2 September 2021
In our regional allocation work, we have been underweight in Emerging Markets relative to developed markets since May, and remain so currently. A key reason for our continued underweight stance is that the relative fundamental momentum for emerging markets remains very weak compared to that of the broader global equity market.
The chart below shows one of our popular composite indicator charts based on the relative performance of the widely-followed MSCI Emerging Markets ETF, ticker EEM, versus the broad global benchmark of the MSCI All-Country World Index (ACWI) ETF, represented by ticker ACWI.
Source: Mill Street Research, Factset
The top section plots the relative price of EEM vs ACWI over the last five years, with the series indexed to 100 at the beginning of the chart. We can see clearly that EM has generally lagged the global equity market (i.e., the black line has declined) for much of the last several years, and especially since early this year. There has been a bounce in EEM relative performance very recently, but the overall trend in relative performance remains negative.

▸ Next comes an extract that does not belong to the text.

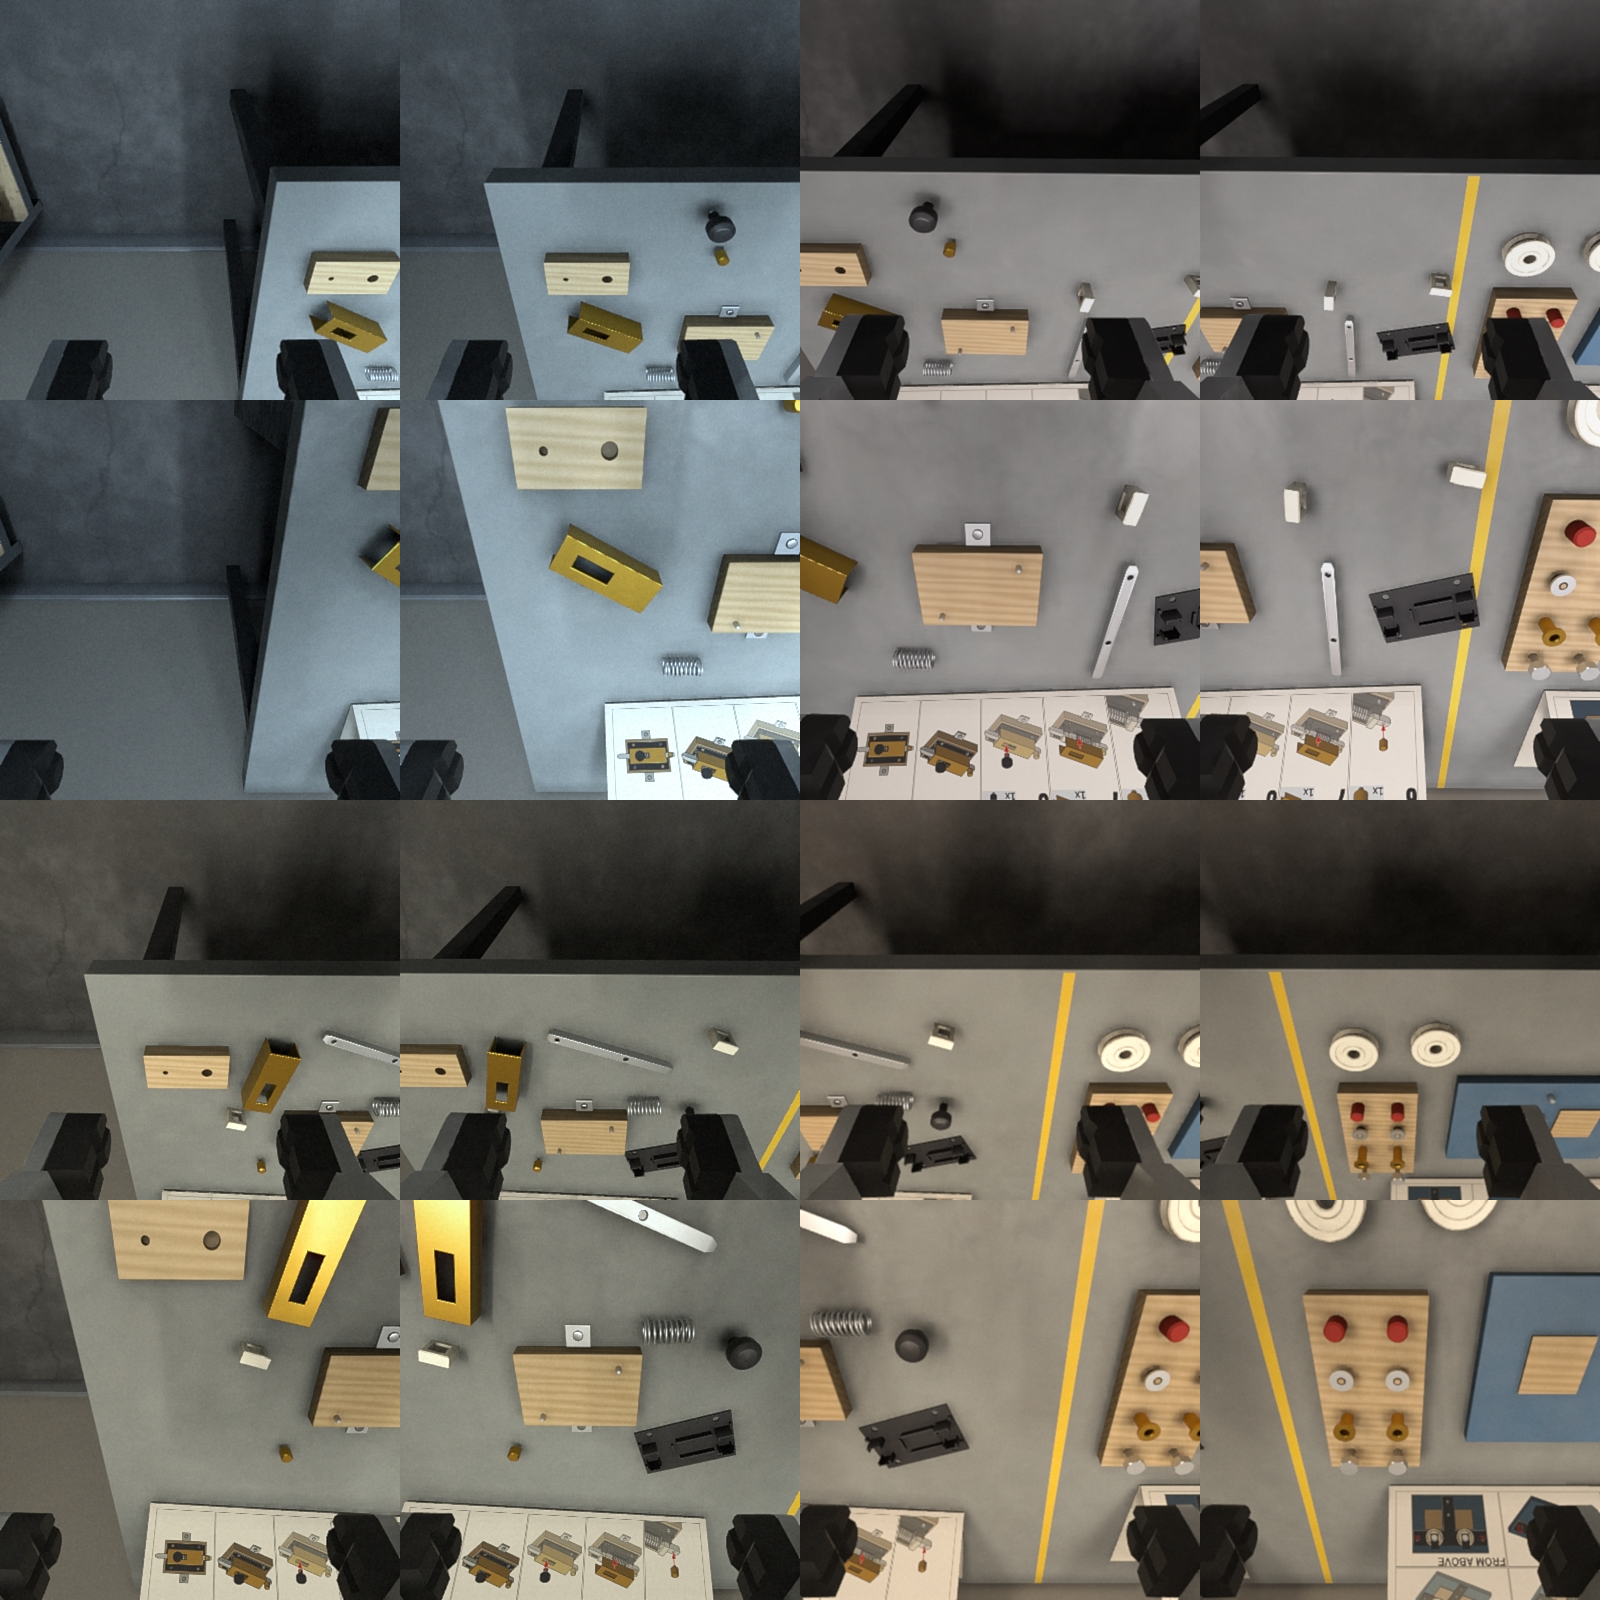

The middle section is perhaps the most important in our work. It plots the relative earnings estimate revisions indicators for the two ETFs. Like the other indicators on the chart, the revisions indicators are based on the actual historical constituents and weights of the ETF holdings, hence the indicators are cap-weighted like the underlying holdings. The red line reflects the difference in earnings estimate revisions breadth (i.e., the positive/negative revisions ratio) between the two ETFs, while the blue bars indicate the difference in estimate revisions magnitude (i.e., the monthly percentage change in consensus next-12-month earnings per share across all the ETF holdings).
Readings below zero indicate that estimate revisions for the EEM holdings are weaker than those of the broader ACWI ETF holdings, and readings above zero show stronger estimate activity in EEM vs ACWI. The readings over the last 12 months have been negative, but most of the weakness has occurred during 2021. Indeed, the recent readings are extremely negative by historical standards, indicating an unusually wide divergence between emerging markets and developed markets in terms of analyst earnings estimate revisions activity.
This tells us that EM stocks in this benchmark have, in aggregate, weaker earnings trends than their developed market counterparts. Part of this is no doubt due to the crackdown by the Chinese government on a number of industries, which has prompted analysts to downgrade earnings forecasts for the related companies significantly. This has a major impact, as Chinese stocks comprise 32% of the weighting in the EEM ETF, the largest country weighting by far.
But it is not only China that is weighing on EM fundamental metrics. We also have the same indicators for the ETF tracking the Emerging Markets ex China index (ticker EMXC), and it shows a very similar pattern. So revisions activity in non-China emerging markets is also quite weak relative to developed markets.
The one potential favorable sign in the chart above is that relative valuations, plotted in the bottom section (purple line) are now much more favorable for EM. The valuation shows the relative forward earnings yield (inverse of P/E ratio) for EEM vs ACWI, with higher values indicating EM stocks are cheaper (higher yield) relative to the global benchmark. Recent readings are at the high end of the five-year range, as stock prices for EM have fallen even faster than the earnings estimates on a relative basis, pushing the relative earnings yield higher.
On a shorter-term basis, we find that valuations are typically less useful for timing purposes than estimate revisions or price indicators, but may be a better metric for longer-term views. Thus we would not overweight EM stocks based purely on relative valuations, but would wait for signs of improvement in relative fundamentals and investor sentiment.
Given the extreme negative relative fundamentals visible in EM right now and the equally strong negative return momentum, we would continue to underweight/avoid EM for now. This is especially true given that the Chinese government’s longer-term plans regarding various key industries remain unclear, and many emerging markets are struggling with COVID-19 and lower vaccination rates than in developed economies. These are trends that are unlikely to reverse quickly, and thus in our view present an ongoing risk for holding EM stocks, even at more favorable valuations.